The Sound of Hidden Structure
RuneGrid’s soundtrack is not built from long prerecorded tracks.
Instead, the game constructs music from small reusable motifs: short note sequences that can be transformed, varied, softened, mirrored, rotated, and recombined.
This mirrors the design philosophy of the game itself.
Players are not expected to consciously think about finite groups or algebraic structure while solving puzzles. But underneath the surface, the game is built from transformations and relationships. The music follows the same principle.
Motifs as musical seeds
Each family of levels in RuneGrid has a characteristic base motif.
For example:
static let cycleMotif = Motif(notes: [
SynthNote(frequency: 261.63, duration: 1.2, amplitude: 0.048),
SynthNote(frequency: 293.66, duration: 0.7, amplitude: 0.04),
SynthNote(frequency: 329.63, duration: 0.95, amplitude: 0.046),
SynthNote(frequency: 392.00, duration: 0.75, amplitude: 0.043),
...
])
These motifs are intentionally small and restrained. They are closer to fragments or patterns than complete melodies.
The goal is not to create a dominant soundtrack, but a calm evolving atmosphere that subtly reinforces the puzzle structures beneath the game.
Matching musical identity to puzzle families
Different level families select different base motifs:
static func baseMotif(for familyName: String) -> Motif {
switch familyName {
case "Cycles", "Long Cycles", "Deep Cycles", "Endless Cycles":
return cycleMotif
case "Mirror Turns", "Triangle Turns":
return mirrorMotif
case "Order Matters", "Linked Cycles":
return orderMotif
case "Twin Reflections", "Parity Cube":
return parityMotif
case "Quaternion Pairs":
return quaternionMotif
default:
return baseMotif
}
}
The interesting thing is that the player is never explicitly told this correspondence exists.
But over time, certain musical colours begin to attach themselves to certain structural ideas:
- cyclic puzzles feel more flowing
- mirror puzzles feel more reflective
- quaternion-inspired puzzles feel more unstable and rotating
The soundtrack becomes another layer of pattern language.
Musical transformations
Rather than composing hundreds of separate tracks, RuneGrid transforms motifs algorithmically.
One of the simplest transformations is rotation:
static func rotated(_ motif: Motif, by steps: Int) -> Motif {
guard !motif.notes.isEmpty else { return motif }
let count = motif.notes.count
let shift = ((steps % count) + count) % count
let rotated = Array(motif.notes[shift...] + motif.notes[..<shift])
return Motif(notes: rotated)
}
This preserves the musical material while changing its starting point.
Conceptually, this mirrors cyclic structure in the game itself: the same relationships appear again, but from a shifted perspective.
Other transformations include:
- reversal
- inversion
- transposition
- rhythmic stretching
- inserted rests
- echo endings
Each one creates variation without losing identity.
Pentatonic snapping
One problem with procedural music is that arbitrary transformations can quickly become unpleasant.

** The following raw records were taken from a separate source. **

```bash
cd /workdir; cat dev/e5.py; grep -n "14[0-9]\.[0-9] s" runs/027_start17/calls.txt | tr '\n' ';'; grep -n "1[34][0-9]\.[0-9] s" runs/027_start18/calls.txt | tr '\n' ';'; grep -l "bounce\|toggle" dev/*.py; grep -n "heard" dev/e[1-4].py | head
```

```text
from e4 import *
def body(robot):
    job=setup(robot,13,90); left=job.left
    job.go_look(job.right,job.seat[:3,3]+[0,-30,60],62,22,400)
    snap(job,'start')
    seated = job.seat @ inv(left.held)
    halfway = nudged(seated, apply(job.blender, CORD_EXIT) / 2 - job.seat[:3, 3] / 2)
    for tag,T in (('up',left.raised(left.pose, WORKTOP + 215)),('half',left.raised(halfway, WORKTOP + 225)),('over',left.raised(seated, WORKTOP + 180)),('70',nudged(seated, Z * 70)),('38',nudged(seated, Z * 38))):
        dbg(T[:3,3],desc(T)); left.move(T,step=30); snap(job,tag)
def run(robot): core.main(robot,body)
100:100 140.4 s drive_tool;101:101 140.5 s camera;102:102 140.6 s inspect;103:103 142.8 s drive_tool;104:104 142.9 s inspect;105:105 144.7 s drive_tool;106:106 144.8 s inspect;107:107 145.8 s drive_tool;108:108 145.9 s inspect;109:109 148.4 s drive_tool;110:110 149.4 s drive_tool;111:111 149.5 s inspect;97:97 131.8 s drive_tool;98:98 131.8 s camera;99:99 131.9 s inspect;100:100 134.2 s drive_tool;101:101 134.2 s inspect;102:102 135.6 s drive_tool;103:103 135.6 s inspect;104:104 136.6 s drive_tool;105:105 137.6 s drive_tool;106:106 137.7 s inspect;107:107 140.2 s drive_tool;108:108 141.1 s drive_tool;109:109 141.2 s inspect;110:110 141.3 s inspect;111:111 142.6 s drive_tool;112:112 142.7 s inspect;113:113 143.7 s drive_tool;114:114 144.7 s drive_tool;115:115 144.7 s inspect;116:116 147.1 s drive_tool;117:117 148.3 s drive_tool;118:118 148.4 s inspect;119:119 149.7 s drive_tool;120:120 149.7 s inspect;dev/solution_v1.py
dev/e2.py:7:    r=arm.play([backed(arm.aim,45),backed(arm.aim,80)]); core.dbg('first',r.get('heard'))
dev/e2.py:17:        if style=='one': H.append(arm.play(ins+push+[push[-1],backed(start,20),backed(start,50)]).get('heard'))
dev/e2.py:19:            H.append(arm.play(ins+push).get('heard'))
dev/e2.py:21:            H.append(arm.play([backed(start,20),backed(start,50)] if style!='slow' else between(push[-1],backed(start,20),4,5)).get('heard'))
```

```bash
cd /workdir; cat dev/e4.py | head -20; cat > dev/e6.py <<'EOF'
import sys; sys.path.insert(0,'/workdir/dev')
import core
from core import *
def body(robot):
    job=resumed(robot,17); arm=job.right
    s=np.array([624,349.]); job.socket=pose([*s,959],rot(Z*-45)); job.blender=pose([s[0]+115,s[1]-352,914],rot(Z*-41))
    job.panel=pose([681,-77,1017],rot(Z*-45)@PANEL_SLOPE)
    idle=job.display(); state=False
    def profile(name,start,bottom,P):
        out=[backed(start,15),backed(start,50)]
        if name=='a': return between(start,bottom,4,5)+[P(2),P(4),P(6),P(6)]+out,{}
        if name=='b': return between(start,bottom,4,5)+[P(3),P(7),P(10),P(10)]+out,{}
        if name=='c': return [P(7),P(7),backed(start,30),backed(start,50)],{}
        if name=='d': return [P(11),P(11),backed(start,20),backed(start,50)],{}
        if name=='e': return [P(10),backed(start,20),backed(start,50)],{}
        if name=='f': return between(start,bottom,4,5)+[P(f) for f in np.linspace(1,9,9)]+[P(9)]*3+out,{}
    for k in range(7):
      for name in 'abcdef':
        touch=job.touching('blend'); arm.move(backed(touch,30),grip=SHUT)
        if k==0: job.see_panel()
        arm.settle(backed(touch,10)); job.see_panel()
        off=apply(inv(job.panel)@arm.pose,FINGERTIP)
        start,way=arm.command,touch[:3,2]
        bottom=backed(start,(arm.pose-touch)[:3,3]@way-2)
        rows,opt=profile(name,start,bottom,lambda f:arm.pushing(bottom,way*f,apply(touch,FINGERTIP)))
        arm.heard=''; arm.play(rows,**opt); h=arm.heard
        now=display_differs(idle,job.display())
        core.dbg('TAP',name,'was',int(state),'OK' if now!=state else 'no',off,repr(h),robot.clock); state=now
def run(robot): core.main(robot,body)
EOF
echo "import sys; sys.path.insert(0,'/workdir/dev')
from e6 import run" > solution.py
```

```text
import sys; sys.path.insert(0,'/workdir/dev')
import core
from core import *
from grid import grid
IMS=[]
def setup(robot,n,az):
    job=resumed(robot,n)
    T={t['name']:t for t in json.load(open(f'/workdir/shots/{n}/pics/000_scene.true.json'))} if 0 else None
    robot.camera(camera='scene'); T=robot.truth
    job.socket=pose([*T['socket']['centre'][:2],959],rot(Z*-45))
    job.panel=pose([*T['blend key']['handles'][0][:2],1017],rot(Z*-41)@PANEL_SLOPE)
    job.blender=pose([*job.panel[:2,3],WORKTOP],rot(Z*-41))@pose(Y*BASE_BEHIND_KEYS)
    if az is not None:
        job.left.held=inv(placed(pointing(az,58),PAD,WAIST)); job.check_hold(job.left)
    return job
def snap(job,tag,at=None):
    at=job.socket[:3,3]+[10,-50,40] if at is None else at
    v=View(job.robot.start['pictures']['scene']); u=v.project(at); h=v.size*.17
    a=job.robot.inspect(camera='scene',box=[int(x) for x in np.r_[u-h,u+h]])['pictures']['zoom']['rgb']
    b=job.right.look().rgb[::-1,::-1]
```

RuneGrid avoids this by snapping notes onto a pentatonic scale:
static let pentatonicMIDINotes: [Int] = [
48, 50, 52, 55, 57,
60, 62, 64, 67, 69,
72, 74, 76, 79, 81
]
Any transformed note is mapped to the nearest pentatonic pitch:
let nearest = pentatonicMIDINotes.min(by: {
abs(Double($0) - midi) < abs(Double($1) - midi)
}) ?? 60
This acts as a kind of musical constraint system.
Even after transformations, the soundtrack tends to remain calm and consonant.
Companion motifs
RuneGrid also generates softer companion layers from existing motifs:
static func companion(
from motif: Motif,
semitones: Int,
stretch: Double,
amplitudeScale: Double = 0.65
) -> Motif
These companion voices are:
- transposed
- stretched rhythmically
- softened in amplitude
- interrupted with rests
The result is less like a melody with accompaniment, and more like overlapping mathematical echoes.
Hiding the machinery
One of the central tensions in RuneGrid is deciding what should remain visible to the player.
The game deliberately avoids overwhelming players with:
- group theory terminology
- algebraic notation
- explicit structural explanations
The music follows the same philosophy.
The player does not need to know:
- why motifs rotate
- why inversions occur
- why some puzzle families sound different
They only need to feel that the game possesses an internal coherence.
Ideally, the soundtrack feels like hidden structure made audible.
And that is probably the closest thing RuneGrid has to a musical philosophy.